Appeal Watch: Sentencing Offenders with Disabilities in J.W. v His Majesty the King (Part II)

For an overview of the judicial history of this case, please see the first installment of this contribution. In this second contribution, I focus on the two underlying legal questions before the SCC.    

 

At the SCC: What is an equitable and principled approach to sentencing mentally and/or cognitively impaired offenders?

In the accused’s Memorandum of Argument (“MoA”), it is stated that “[t]his appeal raises critical questions about how courts can equitably approach the difficult task of sentencing individuals with mental disorders and cognitive impairments” (MoA, para 17). Accordingly, the two questions of national importance called upon by the SCC to answer are identified as follows: 

 

  1. Whether, outside of the dangerous offender scheme, sentencing judges may take anticipated time to complete institutional programming into account when fixing the length of a custodial sentence; and

 

  1. How the quantitative and qualitative rationales for enhanced pre-sentence credit apply to offenders with significant mental illness or cognitive impairments, namely:

 

(i) Whether delays caused by the accused, particularly delays connected to their disorders or disabilities, are “wrongful conduct” disentitling them to enhanced credit; and

 

(ii) Whether enhanced credit can be denied based on the conditions of forensic psychiatric facilities compared to remand facilities or the offender’s living conditions in the community.

 

Analysis 

Increasing a Sentence to Account for Institutional Programming

To my understanding, the accused’s argument on the first ground of appeal rests on the assertion that while a sentencing judge may not solely rely on anticipated or assumed institutional programming to craft a sentence, they are likewise disentitled to extend a sentence based on this factor as well. 

On appeal to ONCA, the Court distinguished this argument by reference to R v Spilman, 2018 ONCA 551 (“Spilman”). Spilman is important because it concerns sentencing in a unique context: dangerous offenders. A designation of “dangerous offender” is unique because it is governed by distinct objectives; namely, the enhanced objective of public safety pursuant to the provisions in Part XXIV of the Code. Accordingly, consideration of essential or recommended rehabilitation in sentencing is permitted, notwithstanding that it may work as a form of preventative detention. 

As acknowledged by the Court of Appeal, Spilman stands for the proposition that outside the dangerous offender context, focusing solely on this single factor of anticipated institutional programming is prohibited, as it runs afoul to s. 718 of the Code and may result in a disproportionate sentence or one that is outside the appropriate range (J.W, para 16, emphasis original).
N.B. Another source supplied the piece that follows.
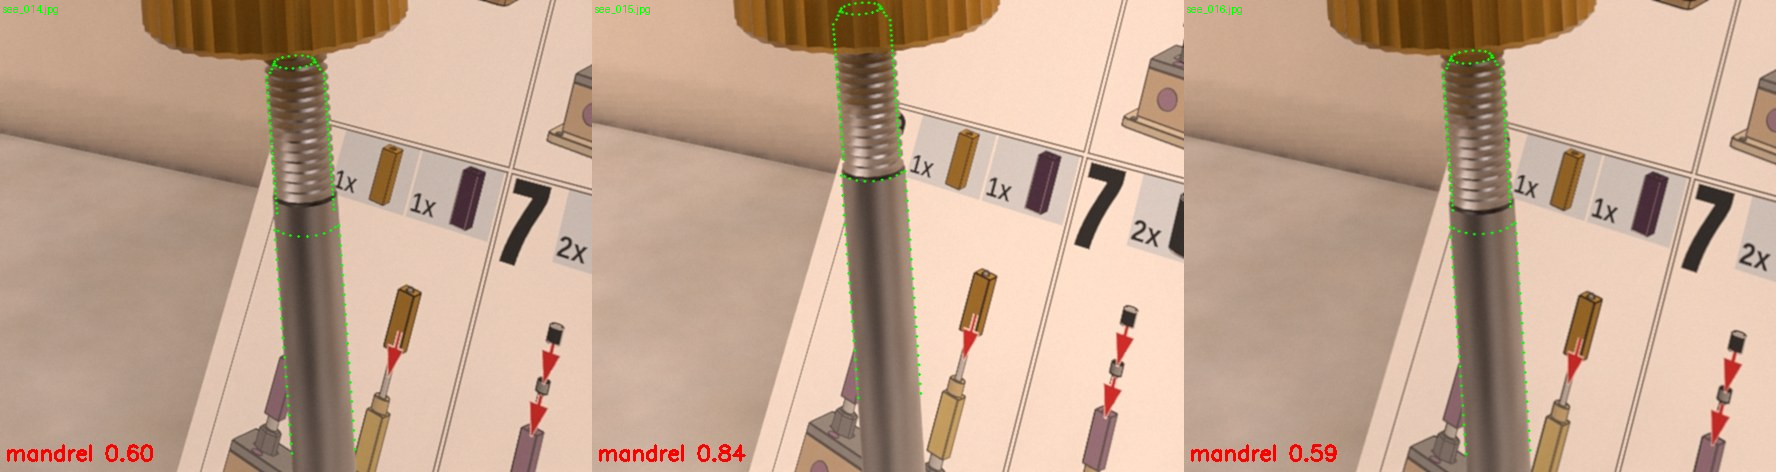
The Court of Appeal found that the sentencing judge did not err in arriving at a global sentence of nine years because the consideration of the accused’s mental and intellectual disabilities was one factor, among many, in crafting an appropriate sentence. Therefore, in ONCA’s view, the sentencing judge did not solely rely on the accused’s disabilities, against anticipated rehabilitative programming time, to arrive at the nine year sentence (J.W, para 16).

In my view, the difficulty in the Court’s analysis rests in the fact that it overlooks a crucial aspect of the sentencing judge’s line of reasoning. I agree with the Court of Appeal that “Spilman did not call into question the well-established principle that, in determining a fit sentence within an appropriate range, sentencing judges may turn their minds to factors such as the protection of the public and the goal of rehabilitating offenders” (J.W, para 16). To that end, I do not find it unreasonable or inappropriate that the sentencing judge considered rehabilitation and public safety as relevant objectives, particularly given the very serious nature of the underlying conviction.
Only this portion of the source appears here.